Parfois, c'est dès le début du travail. Cela peut aussi survenir plus tard – comme dans le cas de Nathalie, qui a attendu notre dernier entretien pour m'avouer qu'au début de notre travail, elle était rien moins que "sceptique", même si elle avait gardé ce sentiment pour elle. Sans expérience du coaching, elle s'attendait à recevoir un cours de management, ou quelque chose d'approchant, malgré ce que je lui en disais. "Vous me posiez des questions, nous parlions de l'entreprise, de mon travail, mais j'étais un peu déçue, je me demandais quand nous entrerions dans le vif du sujet." Chère Nathalie, j'ai tendance à penser, avec immodestie, que nous étions en plein dedans. J'avais bien perçu votre impatience, votre attente de me voir occuper la posture du professeur de management – ce que je fis donc en sorte d'éviter absolument. "Et je vois maintenant qu'à force de réfléchir de cette manière, de m'interroger sur le management, sur ce que je voulais vraiment, de remuer tout cela, de nouvelles choses, des choses évidentes ont surgi et se sont imposées, tout est beaucoup plus clair pour moi maintenant".
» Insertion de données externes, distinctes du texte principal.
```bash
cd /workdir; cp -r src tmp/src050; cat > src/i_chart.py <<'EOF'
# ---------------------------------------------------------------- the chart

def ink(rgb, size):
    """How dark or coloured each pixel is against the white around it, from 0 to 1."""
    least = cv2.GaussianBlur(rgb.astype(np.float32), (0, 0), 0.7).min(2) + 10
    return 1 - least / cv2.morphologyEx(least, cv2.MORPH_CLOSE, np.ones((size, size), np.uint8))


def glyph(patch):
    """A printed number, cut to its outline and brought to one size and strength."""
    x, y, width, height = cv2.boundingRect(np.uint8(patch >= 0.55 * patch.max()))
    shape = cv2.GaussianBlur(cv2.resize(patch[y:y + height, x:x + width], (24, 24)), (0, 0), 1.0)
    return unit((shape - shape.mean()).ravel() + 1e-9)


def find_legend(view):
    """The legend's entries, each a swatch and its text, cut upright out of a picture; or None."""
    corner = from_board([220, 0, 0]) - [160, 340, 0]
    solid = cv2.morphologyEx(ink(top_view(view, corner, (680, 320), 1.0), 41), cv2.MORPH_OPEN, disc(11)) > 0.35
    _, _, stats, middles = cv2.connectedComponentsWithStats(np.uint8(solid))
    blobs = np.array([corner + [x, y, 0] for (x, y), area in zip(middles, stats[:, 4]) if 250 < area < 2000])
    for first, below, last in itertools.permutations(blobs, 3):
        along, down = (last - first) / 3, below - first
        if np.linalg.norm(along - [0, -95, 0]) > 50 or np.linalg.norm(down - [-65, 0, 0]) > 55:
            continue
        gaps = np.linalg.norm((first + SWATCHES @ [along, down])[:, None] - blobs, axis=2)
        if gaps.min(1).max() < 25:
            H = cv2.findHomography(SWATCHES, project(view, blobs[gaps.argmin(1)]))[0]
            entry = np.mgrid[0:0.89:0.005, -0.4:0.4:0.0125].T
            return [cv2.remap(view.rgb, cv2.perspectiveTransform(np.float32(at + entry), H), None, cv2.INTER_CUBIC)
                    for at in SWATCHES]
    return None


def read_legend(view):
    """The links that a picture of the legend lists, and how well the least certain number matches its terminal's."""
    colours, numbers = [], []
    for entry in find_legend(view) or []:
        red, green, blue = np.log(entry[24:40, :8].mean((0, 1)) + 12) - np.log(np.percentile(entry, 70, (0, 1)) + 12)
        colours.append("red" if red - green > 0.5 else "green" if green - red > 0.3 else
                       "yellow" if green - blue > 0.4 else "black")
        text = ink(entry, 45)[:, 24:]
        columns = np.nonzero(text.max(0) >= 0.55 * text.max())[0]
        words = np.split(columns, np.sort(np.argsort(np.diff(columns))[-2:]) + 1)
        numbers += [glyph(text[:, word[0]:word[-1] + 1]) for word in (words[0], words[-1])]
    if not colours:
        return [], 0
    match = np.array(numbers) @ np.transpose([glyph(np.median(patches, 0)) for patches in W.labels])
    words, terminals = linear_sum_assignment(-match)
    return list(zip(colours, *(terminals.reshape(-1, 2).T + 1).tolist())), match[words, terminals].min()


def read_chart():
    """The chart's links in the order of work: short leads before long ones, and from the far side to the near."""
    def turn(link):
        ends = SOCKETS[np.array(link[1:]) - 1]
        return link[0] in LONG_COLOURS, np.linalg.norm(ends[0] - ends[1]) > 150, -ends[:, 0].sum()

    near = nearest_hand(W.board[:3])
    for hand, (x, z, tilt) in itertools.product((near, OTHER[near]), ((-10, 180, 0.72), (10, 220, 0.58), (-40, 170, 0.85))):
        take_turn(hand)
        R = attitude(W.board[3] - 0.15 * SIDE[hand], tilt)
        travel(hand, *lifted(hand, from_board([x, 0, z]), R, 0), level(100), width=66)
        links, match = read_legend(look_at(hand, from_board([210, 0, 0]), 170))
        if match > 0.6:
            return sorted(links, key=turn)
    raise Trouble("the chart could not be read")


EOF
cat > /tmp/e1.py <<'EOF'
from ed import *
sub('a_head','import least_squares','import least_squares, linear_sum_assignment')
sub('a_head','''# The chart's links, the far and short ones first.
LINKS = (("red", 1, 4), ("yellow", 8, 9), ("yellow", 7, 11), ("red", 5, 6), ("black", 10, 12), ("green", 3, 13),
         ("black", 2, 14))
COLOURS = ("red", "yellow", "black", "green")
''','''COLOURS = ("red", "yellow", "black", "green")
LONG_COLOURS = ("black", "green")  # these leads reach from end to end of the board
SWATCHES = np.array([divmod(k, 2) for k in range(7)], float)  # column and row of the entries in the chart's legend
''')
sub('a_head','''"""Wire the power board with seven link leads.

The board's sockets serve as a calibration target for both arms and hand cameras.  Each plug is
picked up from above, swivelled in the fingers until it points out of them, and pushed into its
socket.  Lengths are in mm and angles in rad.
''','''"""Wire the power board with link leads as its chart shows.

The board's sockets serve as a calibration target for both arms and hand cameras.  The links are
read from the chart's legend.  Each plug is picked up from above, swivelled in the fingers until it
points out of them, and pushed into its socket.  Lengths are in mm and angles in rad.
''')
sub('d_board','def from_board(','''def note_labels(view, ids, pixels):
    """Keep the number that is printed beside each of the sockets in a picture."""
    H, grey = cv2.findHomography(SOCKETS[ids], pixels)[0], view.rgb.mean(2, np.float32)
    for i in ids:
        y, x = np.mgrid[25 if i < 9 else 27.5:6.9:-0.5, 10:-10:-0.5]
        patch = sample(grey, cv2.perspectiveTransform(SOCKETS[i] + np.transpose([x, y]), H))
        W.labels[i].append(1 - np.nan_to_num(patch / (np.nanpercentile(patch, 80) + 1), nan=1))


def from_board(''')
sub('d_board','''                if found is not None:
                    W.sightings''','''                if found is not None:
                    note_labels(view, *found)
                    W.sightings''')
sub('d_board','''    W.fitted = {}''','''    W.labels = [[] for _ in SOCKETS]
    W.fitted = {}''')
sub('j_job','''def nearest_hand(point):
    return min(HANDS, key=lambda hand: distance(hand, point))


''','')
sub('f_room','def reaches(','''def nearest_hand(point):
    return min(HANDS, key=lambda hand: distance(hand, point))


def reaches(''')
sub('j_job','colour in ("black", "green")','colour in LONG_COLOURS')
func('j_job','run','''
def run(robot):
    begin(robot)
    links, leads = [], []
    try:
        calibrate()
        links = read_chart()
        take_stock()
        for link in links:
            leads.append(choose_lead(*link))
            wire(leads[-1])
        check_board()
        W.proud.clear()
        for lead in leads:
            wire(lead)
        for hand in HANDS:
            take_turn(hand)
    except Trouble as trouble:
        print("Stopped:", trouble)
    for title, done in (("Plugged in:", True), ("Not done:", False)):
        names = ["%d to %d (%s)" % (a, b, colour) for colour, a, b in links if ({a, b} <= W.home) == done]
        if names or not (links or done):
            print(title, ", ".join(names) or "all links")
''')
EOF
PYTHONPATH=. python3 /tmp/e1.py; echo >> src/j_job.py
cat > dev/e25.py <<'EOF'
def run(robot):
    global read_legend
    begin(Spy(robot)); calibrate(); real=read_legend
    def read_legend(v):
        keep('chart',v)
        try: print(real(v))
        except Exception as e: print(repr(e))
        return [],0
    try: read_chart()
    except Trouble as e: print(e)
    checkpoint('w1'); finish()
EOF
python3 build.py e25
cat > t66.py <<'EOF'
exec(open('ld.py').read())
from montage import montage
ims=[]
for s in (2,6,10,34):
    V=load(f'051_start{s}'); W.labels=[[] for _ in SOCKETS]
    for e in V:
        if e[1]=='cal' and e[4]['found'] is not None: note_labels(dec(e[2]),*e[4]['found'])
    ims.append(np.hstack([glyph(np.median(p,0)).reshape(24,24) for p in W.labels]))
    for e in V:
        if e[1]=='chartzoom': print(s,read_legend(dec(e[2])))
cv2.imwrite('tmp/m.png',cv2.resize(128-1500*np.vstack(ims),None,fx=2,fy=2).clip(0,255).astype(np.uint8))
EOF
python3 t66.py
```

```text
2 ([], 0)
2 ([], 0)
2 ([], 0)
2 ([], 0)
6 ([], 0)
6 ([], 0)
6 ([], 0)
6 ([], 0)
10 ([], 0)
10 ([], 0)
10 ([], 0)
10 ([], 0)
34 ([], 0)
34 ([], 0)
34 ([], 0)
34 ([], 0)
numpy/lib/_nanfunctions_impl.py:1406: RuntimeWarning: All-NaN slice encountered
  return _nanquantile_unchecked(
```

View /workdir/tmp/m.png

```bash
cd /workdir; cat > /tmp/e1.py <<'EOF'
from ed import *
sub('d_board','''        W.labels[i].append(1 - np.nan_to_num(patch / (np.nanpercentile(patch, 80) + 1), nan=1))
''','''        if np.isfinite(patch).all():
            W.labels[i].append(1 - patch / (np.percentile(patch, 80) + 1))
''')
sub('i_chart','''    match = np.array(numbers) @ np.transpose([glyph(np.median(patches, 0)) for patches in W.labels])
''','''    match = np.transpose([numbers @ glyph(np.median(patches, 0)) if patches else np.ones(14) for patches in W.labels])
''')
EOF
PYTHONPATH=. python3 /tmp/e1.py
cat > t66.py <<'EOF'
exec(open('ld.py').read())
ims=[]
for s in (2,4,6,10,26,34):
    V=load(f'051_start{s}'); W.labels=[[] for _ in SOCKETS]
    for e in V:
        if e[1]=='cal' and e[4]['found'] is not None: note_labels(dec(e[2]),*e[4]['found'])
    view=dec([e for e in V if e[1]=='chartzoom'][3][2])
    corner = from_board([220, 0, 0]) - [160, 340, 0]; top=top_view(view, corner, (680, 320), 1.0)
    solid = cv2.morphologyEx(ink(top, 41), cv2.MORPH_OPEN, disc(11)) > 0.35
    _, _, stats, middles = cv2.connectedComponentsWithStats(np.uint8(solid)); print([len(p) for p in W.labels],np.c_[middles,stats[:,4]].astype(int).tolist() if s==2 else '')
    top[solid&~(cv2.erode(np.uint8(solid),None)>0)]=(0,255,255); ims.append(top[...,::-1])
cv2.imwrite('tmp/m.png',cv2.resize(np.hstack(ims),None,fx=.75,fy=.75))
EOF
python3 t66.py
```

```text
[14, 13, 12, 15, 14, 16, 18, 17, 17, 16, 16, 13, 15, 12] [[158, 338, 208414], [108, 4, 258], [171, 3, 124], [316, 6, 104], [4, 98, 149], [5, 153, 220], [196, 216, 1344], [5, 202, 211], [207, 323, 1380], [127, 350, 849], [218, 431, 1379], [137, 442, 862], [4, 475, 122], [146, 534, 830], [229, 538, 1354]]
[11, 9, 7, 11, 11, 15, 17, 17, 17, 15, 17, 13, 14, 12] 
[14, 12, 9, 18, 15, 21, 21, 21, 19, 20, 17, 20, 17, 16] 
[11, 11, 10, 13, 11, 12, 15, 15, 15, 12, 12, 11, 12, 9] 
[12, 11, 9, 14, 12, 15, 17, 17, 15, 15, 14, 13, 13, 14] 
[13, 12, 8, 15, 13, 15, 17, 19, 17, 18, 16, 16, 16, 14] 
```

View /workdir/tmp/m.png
Pour réussir ce travail, il faut au coaché aussi s'armer de patience, tenir la rampe et ne pas lâcher l'affaire, quitte à confronter le coach, parler de ses doutes, exprimer ce qui vient. Ce matériel-là est précieux. C'est à la condition de passer cet écueil que l'on navigue dans les meilleures eaux, et qu'un travail parfois difficile, ou même ingrat, produit ses effets dans la durée. Changements d'attitude, ouverture, renforcement de la confiance, modifications des relations au sein d'une équipe, enrichissements mutuels. Tout cela parce qu'une personne s'est autorisée à aller vers l'inédit, à dépasser de veilles croyances limitantes, des peurs, des doutes sur son potentiel ou ses valeurs profondes. Clarifier, clarifier, clarifier encore. Jusqu'à ce qu'émergent les fondamentaux, les points solides sur lesquels il est possible de construire durablement, sans peur, avec naturel.
Pour finir sur une note élégiaque, voici un aphorisme de Tu Long (1542-1605), mandarin retiré de la cour et devenu ermite taoïste, qui a consigné ses réflexions douce-amères dans un joli recueil, Propos détachés du Pavillon du Sal (Séquences, 2001):
Quand l'illusion a crevé comme une bulle, et que le cœur est une perle lumineuse, les trésors du monde sont ceux que l'on recèle en soi.